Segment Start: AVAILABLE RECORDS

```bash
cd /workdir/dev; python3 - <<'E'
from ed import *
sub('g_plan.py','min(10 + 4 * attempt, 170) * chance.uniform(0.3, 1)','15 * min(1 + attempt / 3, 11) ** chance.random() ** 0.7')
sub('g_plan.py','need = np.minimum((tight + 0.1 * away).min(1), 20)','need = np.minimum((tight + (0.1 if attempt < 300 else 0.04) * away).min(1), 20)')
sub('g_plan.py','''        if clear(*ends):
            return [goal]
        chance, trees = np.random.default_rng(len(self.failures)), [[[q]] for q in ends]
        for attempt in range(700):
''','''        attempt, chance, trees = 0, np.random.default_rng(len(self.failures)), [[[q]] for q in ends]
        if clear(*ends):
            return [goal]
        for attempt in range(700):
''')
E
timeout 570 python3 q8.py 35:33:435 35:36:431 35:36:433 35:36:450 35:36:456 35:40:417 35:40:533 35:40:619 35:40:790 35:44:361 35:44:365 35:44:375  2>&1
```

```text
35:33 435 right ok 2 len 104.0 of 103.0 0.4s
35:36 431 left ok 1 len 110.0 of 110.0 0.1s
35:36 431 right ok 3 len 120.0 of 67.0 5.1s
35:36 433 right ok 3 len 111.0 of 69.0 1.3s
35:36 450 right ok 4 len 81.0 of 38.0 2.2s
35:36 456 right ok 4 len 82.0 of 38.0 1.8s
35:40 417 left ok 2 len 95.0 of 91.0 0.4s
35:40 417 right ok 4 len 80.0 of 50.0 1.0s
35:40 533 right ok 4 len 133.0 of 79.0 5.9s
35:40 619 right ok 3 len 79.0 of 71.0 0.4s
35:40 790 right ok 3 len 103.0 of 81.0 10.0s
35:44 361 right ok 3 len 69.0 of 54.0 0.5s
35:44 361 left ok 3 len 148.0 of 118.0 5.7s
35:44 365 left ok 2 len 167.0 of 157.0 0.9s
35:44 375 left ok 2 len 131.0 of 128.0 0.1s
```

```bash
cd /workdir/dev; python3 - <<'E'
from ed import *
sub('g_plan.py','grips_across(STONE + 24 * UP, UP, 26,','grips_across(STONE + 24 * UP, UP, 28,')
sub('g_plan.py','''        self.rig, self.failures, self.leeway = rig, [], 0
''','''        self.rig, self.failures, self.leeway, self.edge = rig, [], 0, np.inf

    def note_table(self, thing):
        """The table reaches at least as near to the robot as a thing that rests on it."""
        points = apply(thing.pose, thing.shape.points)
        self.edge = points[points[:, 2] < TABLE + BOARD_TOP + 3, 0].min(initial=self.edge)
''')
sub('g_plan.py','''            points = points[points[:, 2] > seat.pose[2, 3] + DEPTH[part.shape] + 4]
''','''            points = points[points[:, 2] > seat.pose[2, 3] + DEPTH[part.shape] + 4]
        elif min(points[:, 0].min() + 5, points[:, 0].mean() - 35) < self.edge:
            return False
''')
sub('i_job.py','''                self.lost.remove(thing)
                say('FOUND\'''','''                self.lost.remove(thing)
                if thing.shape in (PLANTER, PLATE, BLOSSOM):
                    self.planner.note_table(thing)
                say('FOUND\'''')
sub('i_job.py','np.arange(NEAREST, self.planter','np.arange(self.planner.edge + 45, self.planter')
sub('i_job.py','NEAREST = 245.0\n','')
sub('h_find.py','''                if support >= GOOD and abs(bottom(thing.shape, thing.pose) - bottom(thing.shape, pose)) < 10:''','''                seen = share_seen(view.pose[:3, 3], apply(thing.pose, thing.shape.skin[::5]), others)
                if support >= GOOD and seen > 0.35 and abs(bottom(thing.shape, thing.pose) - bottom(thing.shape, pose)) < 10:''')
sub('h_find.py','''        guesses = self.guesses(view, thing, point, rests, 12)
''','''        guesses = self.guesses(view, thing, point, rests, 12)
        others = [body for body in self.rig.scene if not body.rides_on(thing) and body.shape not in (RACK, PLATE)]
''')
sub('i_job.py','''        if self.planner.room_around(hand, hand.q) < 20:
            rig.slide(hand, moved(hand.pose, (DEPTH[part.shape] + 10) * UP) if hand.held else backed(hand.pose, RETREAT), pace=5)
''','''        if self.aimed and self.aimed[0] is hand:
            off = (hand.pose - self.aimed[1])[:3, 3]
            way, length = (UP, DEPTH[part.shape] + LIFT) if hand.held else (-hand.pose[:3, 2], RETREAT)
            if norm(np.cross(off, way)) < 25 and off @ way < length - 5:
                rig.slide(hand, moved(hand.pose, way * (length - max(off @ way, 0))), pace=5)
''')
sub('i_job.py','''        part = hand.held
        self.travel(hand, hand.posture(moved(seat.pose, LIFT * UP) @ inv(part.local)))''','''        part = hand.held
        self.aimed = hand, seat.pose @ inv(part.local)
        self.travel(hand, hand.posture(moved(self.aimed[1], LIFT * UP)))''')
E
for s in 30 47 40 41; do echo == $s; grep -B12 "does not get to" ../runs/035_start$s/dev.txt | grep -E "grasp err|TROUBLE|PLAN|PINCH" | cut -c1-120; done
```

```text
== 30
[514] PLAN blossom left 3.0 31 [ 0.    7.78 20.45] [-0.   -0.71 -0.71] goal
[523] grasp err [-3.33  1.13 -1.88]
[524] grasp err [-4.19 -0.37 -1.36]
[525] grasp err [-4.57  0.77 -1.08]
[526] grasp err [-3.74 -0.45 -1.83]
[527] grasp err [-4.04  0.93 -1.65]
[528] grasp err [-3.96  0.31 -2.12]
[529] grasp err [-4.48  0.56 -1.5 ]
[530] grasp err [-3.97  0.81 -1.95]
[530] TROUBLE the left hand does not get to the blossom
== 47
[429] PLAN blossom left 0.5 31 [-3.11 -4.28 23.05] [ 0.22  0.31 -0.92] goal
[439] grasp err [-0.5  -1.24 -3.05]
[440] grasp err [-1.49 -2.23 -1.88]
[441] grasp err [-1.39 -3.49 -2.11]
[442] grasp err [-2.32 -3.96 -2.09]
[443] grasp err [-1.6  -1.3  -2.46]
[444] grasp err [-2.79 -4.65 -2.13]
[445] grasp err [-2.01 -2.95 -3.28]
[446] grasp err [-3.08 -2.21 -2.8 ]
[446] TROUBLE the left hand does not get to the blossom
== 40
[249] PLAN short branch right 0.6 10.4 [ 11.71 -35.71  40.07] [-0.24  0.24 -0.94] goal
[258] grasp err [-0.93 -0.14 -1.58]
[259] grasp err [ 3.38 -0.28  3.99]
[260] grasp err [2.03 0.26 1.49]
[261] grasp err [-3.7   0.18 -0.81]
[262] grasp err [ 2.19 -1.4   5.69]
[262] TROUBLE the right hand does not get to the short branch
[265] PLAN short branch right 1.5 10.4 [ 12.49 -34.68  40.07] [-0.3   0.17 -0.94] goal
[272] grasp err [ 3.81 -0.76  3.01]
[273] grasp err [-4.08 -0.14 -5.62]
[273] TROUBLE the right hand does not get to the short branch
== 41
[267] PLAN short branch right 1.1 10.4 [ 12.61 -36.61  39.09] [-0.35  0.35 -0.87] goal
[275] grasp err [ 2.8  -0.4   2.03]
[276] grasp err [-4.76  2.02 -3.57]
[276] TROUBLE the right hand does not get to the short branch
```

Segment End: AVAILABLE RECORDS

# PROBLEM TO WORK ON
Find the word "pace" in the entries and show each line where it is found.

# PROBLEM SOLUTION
            rig.slide(hand, moved(hand.pose, (DEPTH[part.shape] + 10) * UP) if hand.held else backed(hand.pose, RETREAT), pace=5)
                rig.slide(hand, moved(hand.pose, way * (length - max(off @ way, 0))), pace=5)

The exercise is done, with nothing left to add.